By: Emily Maybanks
I watched a BBC Three documentary on BBC iPlayer called Death On Campus: Our Stories. It’s been on iPlayer since 12th November 2017. The description is as follows: Suicide rates in British universities have reached an unprecedented high – nearly doubling in the last 10 years.This documentary uses the testimony of loved ones to piece together the last days and hours of three students who took their own lives under the pressures of the academic, financial and social expectations of university.They include 22 year old Lucy, who was doing multiple jobs to fund herself through a nursing degree at John Moore’s University in Liverpool. Feeling exhausted and distraught after splitting with her boyfriend, she ended her life in February this year.
Watching the documentary was quite a harrowing experience and it gives an extremely personal and powerful perspective on what it’s like to lose a loved one to suicide. It certainly makes you realise that it is absolutely critical to look after your mental health as well as look out for your friends at university who might be struggling – in silence – with their mental health and the pressures of university, whether it be academic, financial or social.

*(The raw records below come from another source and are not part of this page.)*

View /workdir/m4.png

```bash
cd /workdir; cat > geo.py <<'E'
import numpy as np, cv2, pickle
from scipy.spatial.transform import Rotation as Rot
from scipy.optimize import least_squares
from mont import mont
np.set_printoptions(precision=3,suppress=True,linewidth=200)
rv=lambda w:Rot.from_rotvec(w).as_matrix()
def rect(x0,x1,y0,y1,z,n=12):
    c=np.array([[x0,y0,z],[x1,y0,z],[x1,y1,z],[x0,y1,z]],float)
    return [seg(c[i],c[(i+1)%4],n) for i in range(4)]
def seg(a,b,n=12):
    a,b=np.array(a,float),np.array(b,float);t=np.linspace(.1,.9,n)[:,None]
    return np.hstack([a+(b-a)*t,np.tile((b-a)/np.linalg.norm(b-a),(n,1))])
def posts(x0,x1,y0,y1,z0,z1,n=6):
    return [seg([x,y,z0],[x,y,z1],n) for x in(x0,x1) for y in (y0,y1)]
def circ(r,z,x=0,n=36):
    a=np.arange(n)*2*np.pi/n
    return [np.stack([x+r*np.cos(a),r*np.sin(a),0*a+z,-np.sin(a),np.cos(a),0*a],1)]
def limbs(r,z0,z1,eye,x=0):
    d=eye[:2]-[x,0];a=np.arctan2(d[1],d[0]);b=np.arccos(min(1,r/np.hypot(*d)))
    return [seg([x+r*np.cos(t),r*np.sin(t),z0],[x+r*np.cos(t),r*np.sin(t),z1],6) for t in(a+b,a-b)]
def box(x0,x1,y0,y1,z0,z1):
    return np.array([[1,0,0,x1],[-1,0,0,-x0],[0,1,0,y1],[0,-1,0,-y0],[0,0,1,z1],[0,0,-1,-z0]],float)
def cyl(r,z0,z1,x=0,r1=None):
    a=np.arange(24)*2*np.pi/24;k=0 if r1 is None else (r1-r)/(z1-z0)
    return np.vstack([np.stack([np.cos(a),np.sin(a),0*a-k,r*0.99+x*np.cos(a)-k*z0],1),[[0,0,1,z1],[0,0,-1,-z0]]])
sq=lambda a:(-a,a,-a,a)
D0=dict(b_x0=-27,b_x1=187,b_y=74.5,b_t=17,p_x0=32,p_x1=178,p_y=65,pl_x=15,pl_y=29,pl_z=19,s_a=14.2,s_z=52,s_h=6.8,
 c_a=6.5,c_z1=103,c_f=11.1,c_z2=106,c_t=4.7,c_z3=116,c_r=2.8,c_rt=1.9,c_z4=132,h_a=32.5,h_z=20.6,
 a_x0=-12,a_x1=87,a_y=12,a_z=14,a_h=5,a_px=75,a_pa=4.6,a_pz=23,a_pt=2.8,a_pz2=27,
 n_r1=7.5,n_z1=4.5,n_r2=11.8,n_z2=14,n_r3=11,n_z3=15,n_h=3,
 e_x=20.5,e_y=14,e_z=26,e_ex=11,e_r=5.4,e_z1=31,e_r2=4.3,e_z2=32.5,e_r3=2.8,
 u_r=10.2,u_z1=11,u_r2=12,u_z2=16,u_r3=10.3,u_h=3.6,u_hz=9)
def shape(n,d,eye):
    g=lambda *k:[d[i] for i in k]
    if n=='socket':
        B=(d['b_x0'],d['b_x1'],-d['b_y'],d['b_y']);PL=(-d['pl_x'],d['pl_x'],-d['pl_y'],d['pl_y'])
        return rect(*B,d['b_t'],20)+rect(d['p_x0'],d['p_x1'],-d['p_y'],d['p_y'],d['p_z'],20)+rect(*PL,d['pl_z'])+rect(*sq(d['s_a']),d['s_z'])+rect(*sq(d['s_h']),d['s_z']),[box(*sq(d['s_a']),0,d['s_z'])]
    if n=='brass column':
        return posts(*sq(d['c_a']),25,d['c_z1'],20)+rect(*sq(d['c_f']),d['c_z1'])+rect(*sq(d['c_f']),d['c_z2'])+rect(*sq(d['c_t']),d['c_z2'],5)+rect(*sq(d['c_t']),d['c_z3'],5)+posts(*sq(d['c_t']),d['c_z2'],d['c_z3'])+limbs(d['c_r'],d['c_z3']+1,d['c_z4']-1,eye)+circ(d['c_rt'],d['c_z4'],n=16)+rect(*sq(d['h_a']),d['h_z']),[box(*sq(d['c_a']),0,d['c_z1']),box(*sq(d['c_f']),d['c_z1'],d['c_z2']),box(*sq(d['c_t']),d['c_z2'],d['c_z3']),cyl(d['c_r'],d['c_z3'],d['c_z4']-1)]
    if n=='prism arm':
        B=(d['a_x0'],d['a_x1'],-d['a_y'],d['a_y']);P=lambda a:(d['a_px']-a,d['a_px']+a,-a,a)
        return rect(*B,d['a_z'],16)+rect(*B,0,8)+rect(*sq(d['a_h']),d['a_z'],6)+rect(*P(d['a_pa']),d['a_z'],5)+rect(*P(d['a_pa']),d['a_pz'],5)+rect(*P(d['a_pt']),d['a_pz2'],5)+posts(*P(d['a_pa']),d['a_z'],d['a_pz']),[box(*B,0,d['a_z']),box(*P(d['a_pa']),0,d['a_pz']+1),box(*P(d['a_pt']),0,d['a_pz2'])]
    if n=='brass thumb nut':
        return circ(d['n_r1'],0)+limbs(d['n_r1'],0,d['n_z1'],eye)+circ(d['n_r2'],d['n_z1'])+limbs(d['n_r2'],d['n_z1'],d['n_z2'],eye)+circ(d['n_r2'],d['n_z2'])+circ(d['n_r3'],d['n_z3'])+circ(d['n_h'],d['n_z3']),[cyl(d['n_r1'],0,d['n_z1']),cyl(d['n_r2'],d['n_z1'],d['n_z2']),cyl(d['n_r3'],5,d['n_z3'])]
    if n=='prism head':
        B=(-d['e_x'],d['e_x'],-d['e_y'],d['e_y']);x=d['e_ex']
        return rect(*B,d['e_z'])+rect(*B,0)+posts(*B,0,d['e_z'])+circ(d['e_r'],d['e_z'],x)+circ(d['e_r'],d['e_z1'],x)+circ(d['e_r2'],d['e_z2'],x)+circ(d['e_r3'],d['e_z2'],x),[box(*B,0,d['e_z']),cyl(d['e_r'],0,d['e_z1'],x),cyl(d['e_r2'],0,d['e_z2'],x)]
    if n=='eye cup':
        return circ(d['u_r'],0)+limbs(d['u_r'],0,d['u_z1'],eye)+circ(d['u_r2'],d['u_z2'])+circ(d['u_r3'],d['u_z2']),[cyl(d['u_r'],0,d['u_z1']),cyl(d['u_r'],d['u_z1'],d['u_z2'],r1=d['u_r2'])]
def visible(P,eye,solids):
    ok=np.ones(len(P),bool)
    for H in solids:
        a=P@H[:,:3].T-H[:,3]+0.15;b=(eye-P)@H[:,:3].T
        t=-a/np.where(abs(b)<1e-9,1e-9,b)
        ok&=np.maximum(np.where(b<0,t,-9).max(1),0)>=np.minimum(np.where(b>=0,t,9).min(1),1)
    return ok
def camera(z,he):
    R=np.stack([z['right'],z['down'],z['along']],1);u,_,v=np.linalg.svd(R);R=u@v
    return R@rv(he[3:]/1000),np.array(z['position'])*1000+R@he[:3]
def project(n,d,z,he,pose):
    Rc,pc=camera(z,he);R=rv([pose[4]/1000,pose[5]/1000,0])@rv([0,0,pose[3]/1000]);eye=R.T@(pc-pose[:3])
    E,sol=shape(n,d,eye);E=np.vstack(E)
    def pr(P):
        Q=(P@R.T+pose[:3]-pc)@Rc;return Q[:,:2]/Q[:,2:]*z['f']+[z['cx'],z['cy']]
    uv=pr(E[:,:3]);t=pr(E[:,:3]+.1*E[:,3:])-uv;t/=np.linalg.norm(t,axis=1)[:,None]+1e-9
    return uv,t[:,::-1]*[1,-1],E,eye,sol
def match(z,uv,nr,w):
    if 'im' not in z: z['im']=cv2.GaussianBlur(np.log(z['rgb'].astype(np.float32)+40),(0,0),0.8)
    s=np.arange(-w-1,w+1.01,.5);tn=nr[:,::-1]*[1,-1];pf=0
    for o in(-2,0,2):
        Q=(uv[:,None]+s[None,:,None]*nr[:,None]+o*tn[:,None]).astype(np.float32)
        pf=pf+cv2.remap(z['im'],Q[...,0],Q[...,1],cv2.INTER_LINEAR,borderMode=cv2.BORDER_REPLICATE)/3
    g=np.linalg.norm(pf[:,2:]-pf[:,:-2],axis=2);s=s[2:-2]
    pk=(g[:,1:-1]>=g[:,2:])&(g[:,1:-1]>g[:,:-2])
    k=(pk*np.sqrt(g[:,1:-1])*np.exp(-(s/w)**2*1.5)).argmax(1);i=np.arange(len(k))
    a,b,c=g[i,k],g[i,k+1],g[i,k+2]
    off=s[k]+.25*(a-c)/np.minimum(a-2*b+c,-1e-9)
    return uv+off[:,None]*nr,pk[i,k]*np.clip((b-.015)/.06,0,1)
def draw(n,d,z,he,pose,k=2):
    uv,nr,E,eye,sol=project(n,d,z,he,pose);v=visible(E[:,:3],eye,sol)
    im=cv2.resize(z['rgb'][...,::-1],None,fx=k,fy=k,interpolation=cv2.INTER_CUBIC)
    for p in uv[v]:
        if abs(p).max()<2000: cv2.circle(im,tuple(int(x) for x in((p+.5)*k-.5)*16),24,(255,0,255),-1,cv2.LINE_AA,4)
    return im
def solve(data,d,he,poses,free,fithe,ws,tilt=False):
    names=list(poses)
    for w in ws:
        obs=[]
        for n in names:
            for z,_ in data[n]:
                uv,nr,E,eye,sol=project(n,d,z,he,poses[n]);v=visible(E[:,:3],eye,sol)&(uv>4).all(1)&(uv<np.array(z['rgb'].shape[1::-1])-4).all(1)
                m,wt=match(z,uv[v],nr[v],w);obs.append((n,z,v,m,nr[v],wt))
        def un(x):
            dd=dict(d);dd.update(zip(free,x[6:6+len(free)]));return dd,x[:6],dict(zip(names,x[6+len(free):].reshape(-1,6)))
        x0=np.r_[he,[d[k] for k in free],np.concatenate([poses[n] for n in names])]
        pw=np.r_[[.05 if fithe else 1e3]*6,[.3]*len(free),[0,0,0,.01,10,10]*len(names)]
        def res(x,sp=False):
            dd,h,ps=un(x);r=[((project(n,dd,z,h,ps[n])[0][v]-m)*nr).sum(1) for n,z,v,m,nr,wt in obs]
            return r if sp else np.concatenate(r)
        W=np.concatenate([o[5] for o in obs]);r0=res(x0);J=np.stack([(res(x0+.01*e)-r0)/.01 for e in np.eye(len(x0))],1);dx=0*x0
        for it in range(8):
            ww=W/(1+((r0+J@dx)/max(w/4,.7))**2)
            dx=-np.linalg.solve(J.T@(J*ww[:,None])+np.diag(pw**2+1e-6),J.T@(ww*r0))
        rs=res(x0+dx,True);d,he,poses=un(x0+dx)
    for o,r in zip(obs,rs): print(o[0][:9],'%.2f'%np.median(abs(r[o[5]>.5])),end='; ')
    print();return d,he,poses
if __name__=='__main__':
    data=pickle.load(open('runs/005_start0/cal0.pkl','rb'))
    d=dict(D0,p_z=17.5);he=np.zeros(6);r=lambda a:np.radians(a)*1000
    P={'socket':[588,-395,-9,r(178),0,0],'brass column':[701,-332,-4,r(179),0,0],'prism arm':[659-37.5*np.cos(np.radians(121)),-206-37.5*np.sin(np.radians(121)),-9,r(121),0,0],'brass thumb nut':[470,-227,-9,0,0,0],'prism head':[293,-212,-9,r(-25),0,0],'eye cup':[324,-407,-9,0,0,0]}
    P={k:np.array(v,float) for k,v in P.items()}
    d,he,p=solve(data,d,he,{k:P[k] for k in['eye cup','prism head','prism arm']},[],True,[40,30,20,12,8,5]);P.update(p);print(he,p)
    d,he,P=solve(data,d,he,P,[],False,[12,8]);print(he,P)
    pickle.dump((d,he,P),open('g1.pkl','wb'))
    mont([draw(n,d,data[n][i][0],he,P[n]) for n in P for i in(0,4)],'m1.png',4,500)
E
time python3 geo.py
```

According to an article from The Telegraph (dated 1st April 2017), “according to ONS figures, the number of deaths by suicide among students in England and Wales alone has risen by over 50% in the past ten years. Meanwhile, universities across the UK are facing a 50% rise in demand for their mental health services, as students present more and more frequently with high levels of stress and anxiety.” Later on, the article mentions financial pressures at university: “Then, of course, there are the rising costs – students are keenly aware of the need to make their £27,000-plus course fees count, scared of failing to live up to expectations and anxious about graduate job prospects.” The entire article is concluded with: “Though Universities UK believes this is not a job for universities alone – and parents, schools, employers and the NHS all have parts to play – it is clear there is much work to be done, to equip young people with the tools they need to cope with pressure in the first place. And the confidence to seek help when they can no longer do so.”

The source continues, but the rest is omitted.